1911 Lur moto 3 1-2 196

Nouveau moteur sur la 3 HP 1/2 avec un cylindre désormais boulonné sur le carter-moteur en place de deux tirants devant et derrière ce cylindre. La magnéto (entraînement par pignons) pouvait équiper cette machine moyennant un supplément de 150 F, de même que la fourche élastique L-C (45 F).

1911 Lur bi de compé199

Proposée en Touriste (Santé !) ou en Course, la grosse bicylindre de 7 HP n'est plus disponible en 5 HP. Son moteur pourrait avoir été "rajeuni" comme celui de la 3 HP 1/2 par un montage du cylindre boulonné sur le carter-moteur (à vérifier sur pièce un jour ?). Deux options pour le carburateur soit un Claudel soit un Longuemare. Présente sur cette illustration, la magnéto reste un supplément en légère augmentation à 210 F au lieu de 200, mais le prix de la machine reste toujours à 975 F. Il est aussi précisé qu'elle pouvait être livrée avec des repose-pieds ou des... pédales.

"REMISES AUX AGENTS : 15 % pour les automobiles et 25 % pour les motos". Il semblerait qu'il était plus difficile de trouver des revendeurs pour la moto que pour l'automobile...

1912-Lur-catalogue228.jpg

Bien que figurent encore des motocyclettes et un tri-car au programme L-C, l'orientation de la marque est clairement indiquée par la couverture de ce catalogue au rayonnant lettrage argenté. La présence du "cyclecar" à Gaillon en 1911 annonçait une suite en 1912 sous forme d'une "Torpédo - Sport". Le caractère "sport" est sans doute justifié par les deux baquets et une carrosserie à une seule porte. En revanche, le caractère sportif de la conduite devait être bien réel, provoqué par l'essieu avant sur cheville ouvrière, une technique directement issue de la charronnerie agricole. Sans évoquer le terme honni de dérapage, "les virages ne se font pas alors correctement, concédait La Vie Automobile à propos de ce type de direction, ajoutant que « le léger glissement qui en résulte pour l’une des roues est absolument négligeable" !
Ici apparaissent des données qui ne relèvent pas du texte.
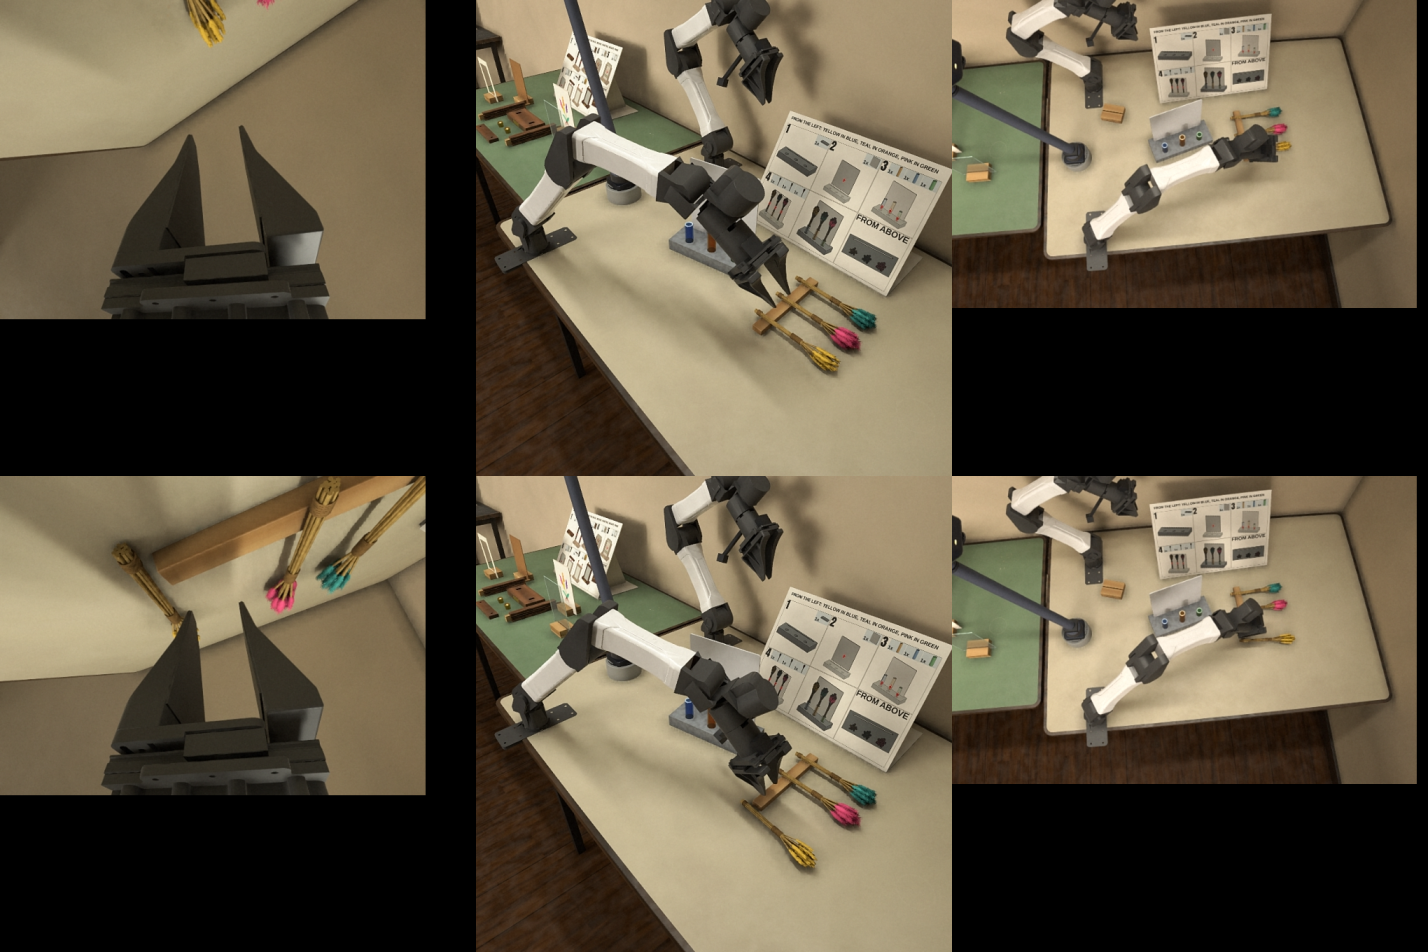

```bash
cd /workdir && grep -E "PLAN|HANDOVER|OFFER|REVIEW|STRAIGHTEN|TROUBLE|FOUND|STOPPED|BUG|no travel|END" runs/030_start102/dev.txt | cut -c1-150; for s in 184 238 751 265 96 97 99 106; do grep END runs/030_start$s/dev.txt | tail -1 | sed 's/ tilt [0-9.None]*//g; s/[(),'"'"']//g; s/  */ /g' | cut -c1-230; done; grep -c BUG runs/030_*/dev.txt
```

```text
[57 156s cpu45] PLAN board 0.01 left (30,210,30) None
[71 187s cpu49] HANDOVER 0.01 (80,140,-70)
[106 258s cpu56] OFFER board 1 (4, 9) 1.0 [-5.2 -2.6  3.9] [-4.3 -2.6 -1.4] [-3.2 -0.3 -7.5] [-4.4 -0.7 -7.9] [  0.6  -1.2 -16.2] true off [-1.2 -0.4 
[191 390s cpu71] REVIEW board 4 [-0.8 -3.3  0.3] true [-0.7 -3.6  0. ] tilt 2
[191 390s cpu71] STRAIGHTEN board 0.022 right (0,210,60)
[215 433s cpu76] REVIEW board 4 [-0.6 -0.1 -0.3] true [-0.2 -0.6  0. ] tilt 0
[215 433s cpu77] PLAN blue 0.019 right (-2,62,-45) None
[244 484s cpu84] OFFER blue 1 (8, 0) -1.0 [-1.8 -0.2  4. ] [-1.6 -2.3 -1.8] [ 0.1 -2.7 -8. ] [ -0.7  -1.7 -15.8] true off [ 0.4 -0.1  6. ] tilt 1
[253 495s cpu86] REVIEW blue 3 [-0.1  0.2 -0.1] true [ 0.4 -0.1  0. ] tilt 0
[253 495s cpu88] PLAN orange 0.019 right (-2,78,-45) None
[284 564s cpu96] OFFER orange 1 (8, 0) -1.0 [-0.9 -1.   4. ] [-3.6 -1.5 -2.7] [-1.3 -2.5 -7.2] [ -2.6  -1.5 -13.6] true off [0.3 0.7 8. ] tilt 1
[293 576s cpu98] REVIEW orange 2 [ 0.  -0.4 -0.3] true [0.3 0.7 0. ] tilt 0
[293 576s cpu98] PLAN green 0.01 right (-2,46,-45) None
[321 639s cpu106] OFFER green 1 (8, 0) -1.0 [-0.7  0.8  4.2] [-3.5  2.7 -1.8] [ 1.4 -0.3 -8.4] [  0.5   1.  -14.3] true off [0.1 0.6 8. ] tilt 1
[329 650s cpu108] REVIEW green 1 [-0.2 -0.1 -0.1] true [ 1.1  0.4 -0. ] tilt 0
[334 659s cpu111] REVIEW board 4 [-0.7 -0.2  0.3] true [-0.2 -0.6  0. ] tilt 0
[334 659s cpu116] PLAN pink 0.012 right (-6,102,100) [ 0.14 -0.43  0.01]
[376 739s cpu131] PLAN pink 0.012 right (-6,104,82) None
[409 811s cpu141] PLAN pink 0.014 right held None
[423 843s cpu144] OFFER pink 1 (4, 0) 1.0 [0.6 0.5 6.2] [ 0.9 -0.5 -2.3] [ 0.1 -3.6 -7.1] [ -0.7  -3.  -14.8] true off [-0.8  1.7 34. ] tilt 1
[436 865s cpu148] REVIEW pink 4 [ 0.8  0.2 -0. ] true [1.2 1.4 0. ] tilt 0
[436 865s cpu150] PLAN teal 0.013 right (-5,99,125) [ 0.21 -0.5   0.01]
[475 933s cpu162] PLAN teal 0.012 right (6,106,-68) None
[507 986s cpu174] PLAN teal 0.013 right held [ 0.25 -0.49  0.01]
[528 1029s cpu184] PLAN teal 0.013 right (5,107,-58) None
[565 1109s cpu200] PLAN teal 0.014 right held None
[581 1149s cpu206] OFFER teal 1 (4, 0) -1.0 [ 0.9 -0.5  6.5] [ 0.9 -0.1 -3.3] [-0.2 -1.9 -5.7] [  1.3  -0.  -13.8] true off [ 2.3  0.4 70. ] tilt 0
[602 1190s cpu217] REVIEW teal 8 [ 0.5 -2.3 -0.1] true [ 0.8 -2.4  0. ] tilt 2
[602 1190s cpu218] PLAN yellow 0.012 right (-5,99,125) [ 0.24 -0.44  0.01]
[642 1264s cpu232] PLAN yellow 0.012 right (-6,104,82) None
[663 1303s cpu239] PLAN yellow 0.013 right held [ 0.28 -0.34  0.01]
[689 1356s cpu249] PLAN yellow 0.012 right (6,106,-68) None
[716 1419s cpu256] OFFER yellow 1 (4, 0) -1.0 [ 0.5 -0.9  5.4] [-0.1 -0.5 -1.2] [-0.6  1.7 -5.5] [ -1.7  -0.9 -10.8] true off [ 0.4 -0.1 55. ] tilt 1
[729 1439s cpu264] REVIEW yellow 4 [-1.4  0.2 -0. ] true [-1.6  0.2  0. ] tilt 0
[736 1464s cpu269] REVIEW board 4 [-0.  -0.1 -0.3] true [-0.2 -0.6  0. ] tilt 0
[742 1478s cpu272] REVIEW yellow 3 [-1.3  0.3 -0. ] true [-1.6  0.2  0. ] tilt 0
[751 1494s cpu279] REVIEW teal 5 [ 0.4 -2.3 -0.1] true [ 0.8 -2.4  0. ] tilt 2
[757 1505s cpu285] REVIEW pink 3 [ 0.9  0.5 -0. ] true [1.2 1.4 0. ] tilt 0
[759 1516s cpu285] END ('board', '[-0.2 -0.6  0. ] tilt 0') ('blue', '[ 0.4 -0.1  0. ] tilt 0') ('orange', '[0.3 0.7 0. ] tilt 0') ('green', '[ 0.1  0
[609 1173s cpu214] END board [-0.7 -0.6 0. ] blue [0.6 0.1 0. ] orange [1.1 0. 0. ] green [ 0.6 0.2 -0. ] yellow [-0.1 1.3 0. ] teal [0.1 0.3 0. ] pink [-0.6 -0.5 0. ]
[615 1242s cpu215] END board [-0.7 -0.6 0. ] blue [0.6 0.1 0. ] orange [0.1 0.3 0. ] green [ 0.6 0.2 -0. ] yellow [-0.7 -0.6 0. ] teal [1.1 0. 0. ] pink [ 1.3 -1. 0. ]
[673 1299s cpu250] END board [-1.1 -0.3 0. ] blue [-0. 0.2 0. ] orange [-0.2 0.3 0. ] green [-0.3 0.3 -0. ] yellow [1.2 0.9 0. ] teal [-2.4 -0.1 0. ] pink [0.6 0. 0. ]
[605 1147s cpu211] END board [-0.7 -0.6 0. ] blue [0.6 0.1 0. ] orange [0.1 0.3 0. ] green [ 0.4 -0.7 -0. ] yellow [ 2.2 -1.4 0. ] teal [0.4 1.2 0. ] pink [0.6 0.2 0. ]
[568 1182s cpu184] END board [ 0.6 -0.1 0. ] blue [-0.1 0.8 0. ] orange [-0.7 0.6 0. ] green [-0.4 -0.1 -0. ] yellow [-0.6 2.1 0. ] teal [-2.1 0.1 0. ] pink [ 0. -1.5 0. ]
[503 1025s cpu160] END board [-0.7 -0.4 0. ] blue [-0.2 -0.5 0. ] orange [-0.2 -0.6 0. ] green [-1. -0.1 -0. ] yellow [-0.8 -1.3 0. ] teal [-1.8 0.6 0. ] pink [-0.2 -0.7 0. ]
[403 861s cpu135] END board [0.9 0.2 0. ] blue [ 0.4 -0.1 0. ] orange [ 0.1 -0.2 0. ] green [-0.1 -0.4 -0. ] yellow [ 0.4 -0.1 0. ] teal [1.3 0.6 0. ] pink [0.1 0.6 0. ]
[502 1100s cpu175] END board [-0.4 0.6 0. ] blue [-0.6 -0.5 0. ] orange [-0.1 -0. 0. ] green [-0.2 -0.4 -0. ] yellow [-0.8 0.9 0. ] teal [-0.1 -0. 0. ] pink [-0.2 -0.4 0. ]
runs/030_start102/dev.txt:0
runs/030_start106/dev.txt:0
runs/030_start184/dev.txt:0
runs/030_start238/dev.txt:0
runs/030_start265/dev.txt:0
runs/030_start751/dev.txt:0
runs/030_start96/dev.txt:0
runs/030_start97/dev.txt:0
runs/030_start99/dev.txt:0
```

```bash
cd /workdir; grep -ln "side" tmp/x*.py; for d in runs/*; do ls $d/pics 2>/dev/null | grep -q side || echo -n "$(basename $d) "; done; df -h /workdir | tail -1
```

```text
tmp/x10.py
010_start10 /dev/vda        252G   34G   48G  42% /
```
1912-Lur-Voiture-catalog214.jpg

1912 Lur Voiture fiche215

1912 Lur Pub Picpus 25-04 203

Changements à tous les niveaux, y compris dans l'adresse nouvelle annoncée par cette publicité du 25 avril 1912, mais la rue Planchat est toujours en activité. Cependant, il est précisé au catalogue que "Toute la correspondance, les commandes, envois, chèques et mandats doivent être adressés à M. Ch. Lacour, 19 rue Planchat, Paris"Coudert aurait donc été plus spécialement chargé de la partie automobile. D'ailleurs (est-ce un symbole ?), on le trouve ci-dessous au volant d'une voiturette présentée à la Presse où elle est abondamment décrite, à peu près dans les mêmes termes, quel que soit le titre de la revue. 

1912 Lur voiture 2201

À la différence de nombreux autres cyclecars dont le châssis est en bois renforcé par des ferrures métalliques, celui de la Lurquin-Coudert est en tôle emboutie. Le nez en arrondi de la carrosserie cache un classique radiateur plat. Derrière lui on distingue (dernière photo ci-dessous) un gros ressort vertical chargé d'amortir les chocs sur l'axe vertical de la cheville ouvrière.1912 Lur voiture 1200

En sortie-moteur, un pignon entraîne par chaîne une couronne solidaire d'un axe transversal portant à ses deux extrémités des poulies extensibles. Celles-ci commandent ensuite au moyen de longues courroies une poulie-jante sur chacune des roues. Le changement de vitesse s'obtenait en faisant varier le diamètre des poulies extensibles au moyen du levier visible au premier plan. On évitait ainsi l'emploi d'un différentiel certes plus mécanique, mais aussi beaucoup plus onéreux.

1912 Lur Pub Picpus 10-05 204

Afin de prévenir les couinements de certains qui jugeraient n'avoir pas eu leur dose de motocyclisme dans ces articles, on terminera par cette photo d'un motocycliste en herbe mais qui a déjà du poil aux pattes (wouaf !). Sa machine est probablement une 3 1/2 de 1911-12 avec une modification (personnelle ?) apportée au cadre sous forme d'un tube-entretoise entre le tube sous le réservoir et le tube avant.

1911-Peau-d-ours927-copie-1.jpg

(C'EST - ENCORE - À SUIVRE)

Articles commencés le 28 avril et terminés en ce jour du 1er mai à 18 h 44...

On encourage l'artiste en inscrivant son e-mail dans la case ad hoc, à la fin de la colonne de droite dans la page d'accueil. On est ainsi prévenu de la parution de tout nouvel article sur ce blog. En réponse aux radins qui n'osent pas poser la question : OUI, C'EST GRATUIT !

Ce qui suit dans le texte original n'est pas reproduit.